Re P (A Child) (care and placement order proceedings: mental capacity of parent) ; P v Nottingham City Council

JurisdictionEngland & Wales
JudgeLord Justice Wall,Lord Justice Thorpe
Judgment Date08 May 2008
Neutral Citation[2008] EWCA Civ 462
Docket NumberCase No: B4/2007/2168
CourtCourt of Appeal (Civil Division)
Date08 May 2008

[2008] EWCA Civ 462

IN THE SUPREME COURT OF JUDICATURE

COURT OF APPEAL (CIVIL DIVISION)

ON APPEAL FROM

HER HONOUR JUDGE BUTLER QC

29th August 2007

Royal Courts of Justice

Strand, London, WC2A 2LL

Before:

Lord Justice Thorpe

Lord Justice Wall and

Case No: B4/2007/2168

Between:
RP
Appellant
and
Nottingham City Council
1st Respondent
and
Official Solicitor
2nd Respondent

RP was a litigant in person together with AP and Mr John Hemming MP as McKenzie friends

Shona Rogers (instructed by City Council) for the 1st Respondent

Peter Jackson QC and Robin Barda (onstructed by the Official Solicitor) for the 2 nd Respondent

Hearing date: 4th March 2008

Lord Justice Wall

Introduction

1

In my judgment, this is an important case. I say that for three principal reasons.

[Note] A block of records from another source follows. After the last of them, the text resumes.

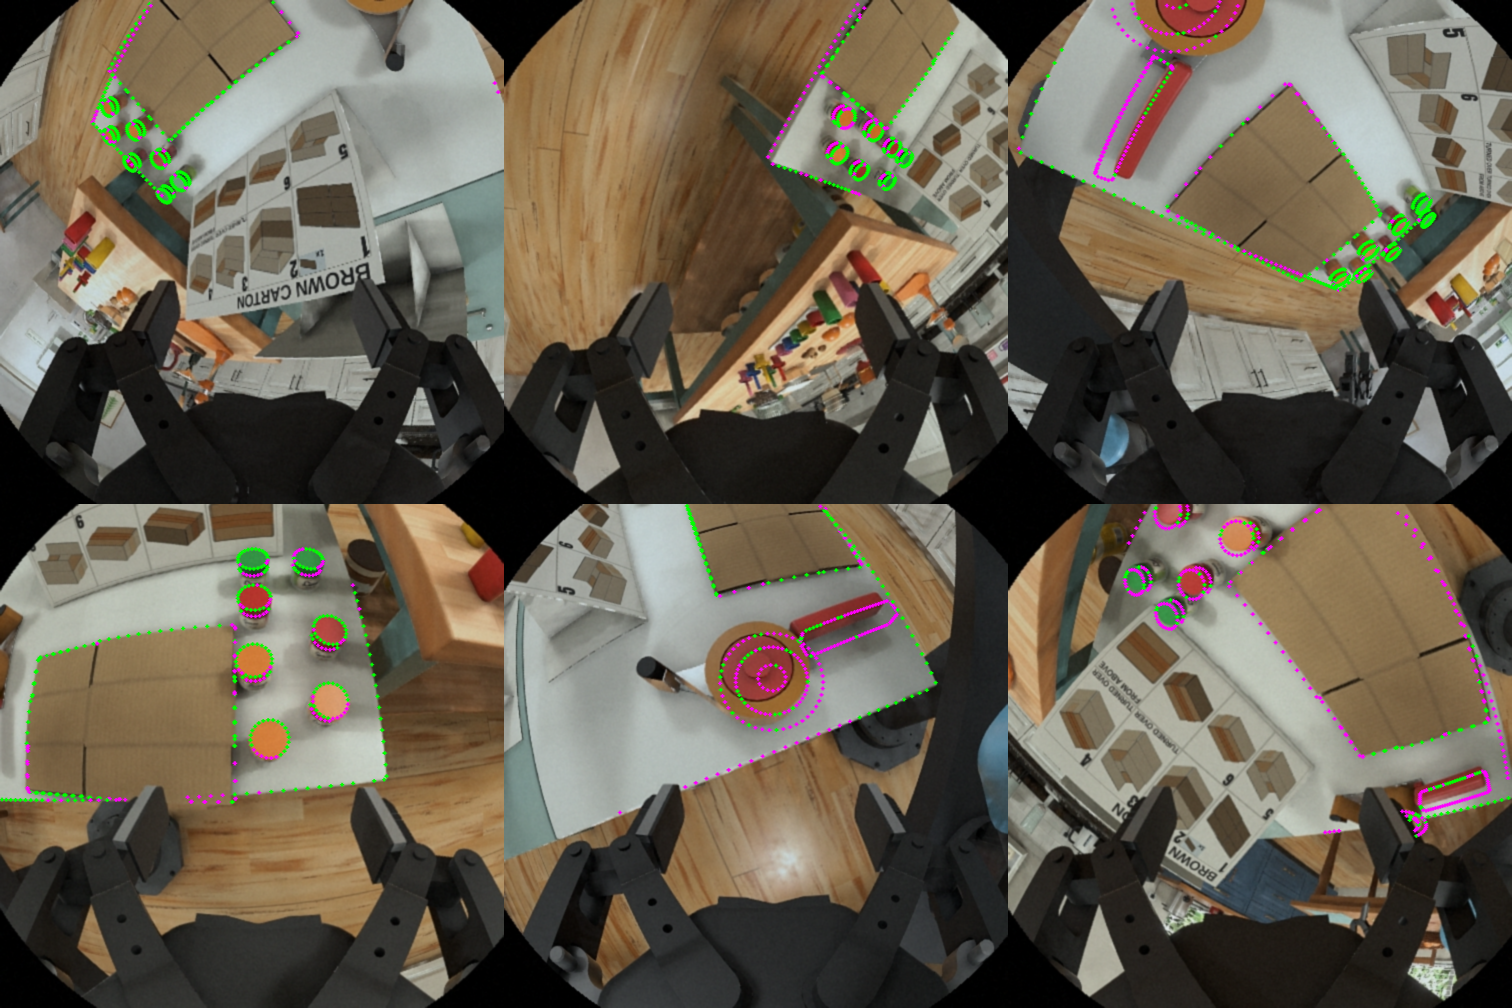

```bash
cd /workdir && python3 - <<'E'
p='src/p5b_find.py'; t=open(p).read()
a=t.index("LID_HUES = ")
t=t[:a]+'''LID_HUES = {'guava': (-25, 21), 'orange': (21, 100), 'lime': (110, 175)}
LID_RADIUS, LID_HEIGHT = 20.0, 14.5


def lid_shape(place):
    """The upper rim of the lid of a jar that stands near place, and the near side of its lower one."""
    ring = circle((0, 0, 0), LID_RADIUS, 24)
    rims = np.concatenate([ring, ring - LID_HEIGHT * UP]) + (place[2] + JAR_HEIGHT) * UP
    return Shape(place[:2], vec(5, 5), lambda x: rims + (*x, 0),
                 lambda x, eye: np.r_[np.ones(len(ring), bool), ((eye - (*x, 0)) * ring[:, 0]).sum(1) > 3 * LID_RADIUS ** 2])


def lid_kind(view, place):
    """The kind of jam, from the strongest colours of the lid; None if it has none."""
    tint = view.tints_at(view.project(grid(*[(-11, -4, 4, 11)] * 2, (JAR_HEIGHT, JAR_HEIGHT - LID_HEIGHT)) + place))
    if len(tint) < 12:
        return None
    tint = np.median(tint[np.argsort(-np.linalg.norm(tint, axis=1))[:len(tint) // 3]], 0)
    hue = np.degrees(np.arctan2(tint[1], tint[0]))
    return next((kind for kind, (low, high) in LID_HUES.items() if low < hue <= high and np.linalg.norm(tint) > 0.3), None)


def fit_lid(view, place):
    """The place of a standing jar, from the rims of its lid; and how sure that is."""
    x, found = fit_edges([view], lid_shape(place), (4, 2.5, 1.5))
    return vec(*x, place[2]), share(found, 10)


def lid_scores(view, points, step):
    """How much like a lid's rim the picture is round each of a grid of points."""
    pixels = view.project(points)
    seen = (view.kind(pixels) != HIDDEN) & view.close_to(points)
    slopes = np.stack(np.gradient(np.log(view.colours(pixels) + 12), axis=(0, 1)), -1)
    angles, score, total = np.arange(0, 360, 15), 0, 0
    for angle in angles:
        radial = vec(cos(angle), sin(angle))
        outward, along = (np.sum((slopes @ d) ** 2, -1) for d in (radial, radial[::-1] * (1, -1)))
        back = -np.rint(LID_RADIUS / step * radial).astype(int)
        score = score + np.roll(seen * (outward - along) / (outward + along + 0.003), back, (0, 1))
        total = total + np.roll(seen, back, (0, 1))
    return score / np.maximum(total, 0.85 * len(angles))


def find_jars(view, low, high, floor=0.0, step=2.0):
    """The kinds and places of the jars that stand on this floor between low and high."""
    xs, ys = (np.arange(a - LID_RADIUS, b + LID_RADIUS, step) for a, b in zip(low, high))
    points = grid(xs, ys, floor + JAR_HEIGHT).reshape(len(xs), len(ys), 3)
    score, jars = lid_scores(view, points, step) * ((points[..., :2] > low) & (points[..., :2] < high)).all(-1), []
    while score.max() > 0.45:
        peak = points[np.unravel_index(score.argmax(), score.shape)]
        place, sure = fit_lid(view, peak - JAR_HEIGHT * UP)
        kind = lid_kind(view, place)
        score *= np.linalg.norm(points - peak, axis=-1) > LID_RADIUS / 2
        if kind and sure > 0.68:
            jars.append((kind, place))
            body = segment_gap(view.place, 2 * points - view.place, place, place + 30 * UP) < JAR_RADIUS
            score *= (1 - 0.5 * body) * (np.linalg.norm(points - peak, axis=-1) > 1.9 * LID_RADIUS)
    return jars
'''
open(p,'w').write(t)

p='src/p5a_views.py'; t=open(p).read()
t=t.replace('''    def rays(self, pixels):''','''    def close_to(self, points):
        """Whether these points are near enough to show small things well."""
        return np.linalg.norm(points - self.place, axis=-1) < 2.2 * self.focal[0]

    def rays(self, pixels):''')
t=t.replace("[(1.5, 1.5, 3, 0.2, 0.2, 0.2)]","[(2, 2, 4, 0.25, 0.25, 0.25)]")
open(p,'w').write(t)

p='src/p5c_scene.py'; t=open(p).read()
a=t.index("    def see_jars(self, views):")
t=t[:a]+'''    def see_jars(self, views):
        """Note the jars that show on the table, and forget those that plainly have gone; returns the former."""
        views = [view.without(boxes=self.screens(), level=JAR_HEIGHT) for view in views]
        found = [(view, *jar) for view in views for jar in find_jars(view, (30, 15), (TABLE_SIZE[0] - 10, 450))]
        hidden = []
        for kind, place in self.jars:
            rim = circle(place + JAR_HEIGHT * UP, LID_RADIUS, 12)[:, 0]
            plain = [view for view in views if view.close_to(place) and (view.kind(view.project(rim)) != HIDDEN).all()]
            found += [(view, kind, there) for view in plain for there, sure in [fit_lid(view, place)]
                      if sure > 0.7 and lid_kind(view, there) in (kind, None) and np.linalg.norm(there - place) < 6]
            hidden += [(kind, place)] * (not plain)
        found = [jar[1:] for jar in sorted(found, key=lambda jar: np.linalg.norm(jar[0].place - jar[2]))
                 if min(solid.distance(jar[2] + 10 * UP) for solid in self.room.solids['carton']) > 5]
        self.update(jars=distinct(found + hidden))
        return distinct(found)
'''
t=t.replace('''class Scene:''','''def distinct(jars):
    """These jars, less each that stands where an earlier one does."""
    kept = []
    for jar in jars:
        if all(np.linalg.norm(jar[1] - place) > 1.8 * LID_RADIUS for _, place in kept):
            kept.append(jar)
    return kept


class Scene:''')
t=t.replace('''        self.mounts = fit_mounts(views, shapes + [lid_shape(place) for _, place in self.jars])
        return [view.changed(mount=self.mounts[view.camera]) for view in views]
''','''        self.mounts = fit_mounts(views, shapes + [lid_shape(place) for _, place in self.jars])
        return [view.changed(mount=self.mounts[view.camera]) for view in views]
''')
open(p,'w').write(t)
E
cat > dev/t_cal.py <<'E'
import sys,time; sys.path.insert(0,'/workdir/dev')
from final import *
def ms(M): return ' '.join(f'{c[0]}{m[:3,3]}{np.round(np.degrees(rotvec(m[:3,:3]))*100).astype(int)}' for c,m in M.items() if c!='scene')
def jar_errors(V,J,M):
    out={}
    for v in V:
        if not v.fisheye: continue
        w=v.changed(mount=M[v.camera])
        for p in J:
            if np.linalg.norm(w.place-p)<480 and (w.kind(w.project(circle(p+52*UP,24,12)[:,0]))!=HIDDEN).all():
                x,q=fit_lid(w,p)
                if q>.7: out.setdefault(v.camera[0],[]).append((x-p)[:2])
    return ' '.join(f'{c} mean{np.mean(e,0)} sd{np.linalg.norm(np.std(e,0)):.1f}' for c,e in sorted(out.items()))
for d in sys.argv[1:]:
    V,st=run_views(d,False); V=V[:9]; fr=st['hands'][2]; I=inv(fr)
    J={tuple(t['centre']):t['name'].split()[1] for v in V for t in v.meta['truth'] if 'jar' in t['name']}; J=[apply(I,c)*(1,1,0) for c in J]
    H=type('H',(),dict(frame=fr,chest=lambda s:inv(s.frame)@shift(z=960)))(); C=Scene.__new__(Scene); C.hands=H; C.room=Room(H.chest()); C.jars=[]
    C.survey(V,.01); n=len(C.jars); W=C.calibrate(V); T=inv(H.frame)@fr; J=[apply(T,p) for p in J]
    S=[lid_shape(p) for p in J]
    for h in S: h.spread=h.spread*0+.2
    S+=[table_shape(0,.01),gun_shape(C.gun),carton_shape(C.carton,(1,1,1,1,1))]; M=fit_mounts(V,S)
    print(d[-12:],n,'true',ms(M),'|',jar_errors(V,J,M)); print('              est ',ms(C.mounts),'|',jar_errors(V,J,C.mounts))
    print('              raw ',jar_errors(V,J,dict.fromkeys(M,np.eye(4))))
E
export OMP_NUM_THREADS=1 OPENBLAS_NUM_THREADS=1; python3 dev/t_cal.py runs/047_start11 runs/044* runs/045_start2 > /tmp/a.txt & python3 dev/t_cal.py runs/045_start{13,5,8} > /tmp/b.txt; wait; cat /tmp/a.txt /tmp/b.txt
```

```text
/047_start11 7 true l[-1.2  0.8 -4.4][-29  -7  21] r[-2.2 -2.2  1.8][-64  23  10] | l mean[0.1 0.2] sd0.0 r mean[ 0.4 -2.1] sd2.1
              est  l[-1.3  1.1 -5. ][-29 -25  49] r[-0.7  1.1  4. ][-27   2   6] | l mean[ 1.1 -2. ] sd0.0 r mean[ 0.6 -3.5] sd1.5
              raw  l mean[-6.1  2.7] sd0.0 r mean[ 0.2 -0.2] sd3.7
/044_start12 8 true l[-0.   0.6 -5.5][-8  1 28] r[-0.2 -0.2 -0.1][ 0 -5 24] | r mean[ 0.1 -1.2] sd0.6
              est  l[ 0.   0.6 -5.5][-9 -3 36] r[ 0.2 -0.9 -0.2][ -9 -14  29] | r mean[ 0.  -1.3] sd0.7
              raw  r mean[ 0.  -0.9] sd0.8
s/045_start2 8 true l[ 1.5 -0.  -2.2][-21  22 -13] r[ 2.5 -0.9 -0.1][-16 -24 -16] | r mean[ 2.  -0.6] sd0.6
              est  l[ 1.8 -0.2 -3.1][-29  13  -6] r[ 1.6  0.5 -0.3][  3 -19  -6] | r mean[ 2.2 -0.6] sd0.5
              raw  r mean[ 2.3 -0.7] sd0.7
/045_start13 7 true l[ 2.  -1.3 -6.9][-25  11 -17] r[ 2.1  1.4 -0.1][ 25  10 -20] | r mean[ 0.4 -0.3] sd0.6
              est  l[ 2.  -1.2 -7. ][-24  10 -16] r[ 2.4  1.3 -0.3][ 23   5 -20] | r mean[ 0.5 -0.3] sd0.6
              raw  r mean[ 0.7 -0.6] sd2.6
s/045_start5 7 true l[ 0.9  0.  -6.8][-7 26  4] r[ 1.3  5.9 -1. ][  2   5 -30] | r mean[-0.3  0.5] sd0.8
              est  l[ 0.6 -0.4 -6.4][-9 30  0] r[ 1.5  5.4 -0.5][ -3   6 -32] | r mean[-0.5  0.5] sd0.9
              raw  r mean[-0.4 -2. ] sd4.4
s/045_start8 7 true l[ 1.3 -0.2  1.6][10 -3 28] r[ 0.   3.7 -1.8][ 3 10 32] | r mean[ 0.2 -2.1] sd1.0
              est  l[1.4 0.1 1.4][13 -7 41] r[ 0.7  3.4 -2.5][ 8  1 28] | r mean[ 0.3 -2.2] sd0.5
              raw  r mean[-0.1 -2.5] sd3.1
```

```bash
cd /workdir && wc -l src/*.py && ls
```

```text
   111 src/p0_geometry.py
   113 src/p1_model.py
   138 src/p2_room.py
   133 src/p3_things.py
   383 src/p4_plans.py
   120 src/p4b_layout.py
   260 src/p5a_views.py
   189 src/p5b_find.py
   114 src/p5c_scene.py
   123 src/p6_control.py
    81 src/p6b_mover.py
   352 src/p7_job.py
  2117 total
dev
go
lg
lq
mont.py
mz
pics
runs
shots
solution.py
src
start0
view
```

The first is that it gives this court, for the first time, the opportunity to examine the role of the Official Solicitor when giving his consent to act and when acting for a parent in proceedings under Part IV of the Children Act 1989 (the 1989 Act) when that parent is alleged to lack litigation capacity and is said to be a “protected party” within the meaning of the court rules. The second is that it provides the opportunity for this court both carefully to examine and to put into the public domain everything that happened in the case both during the care proceedings under Part IV of the 1989 Act and in the consequential proceedings for a placement order under section 21 of the Adoption and Children Act 2002 (the 2002 Act). Thirdly, since the Family Justice System is frequently criticised for its alleged secrecy —an allegation often combined with suggestions of corruption and malpractice —this case offers an opportunity to demonstrate just how ill-informed those criticisms can be.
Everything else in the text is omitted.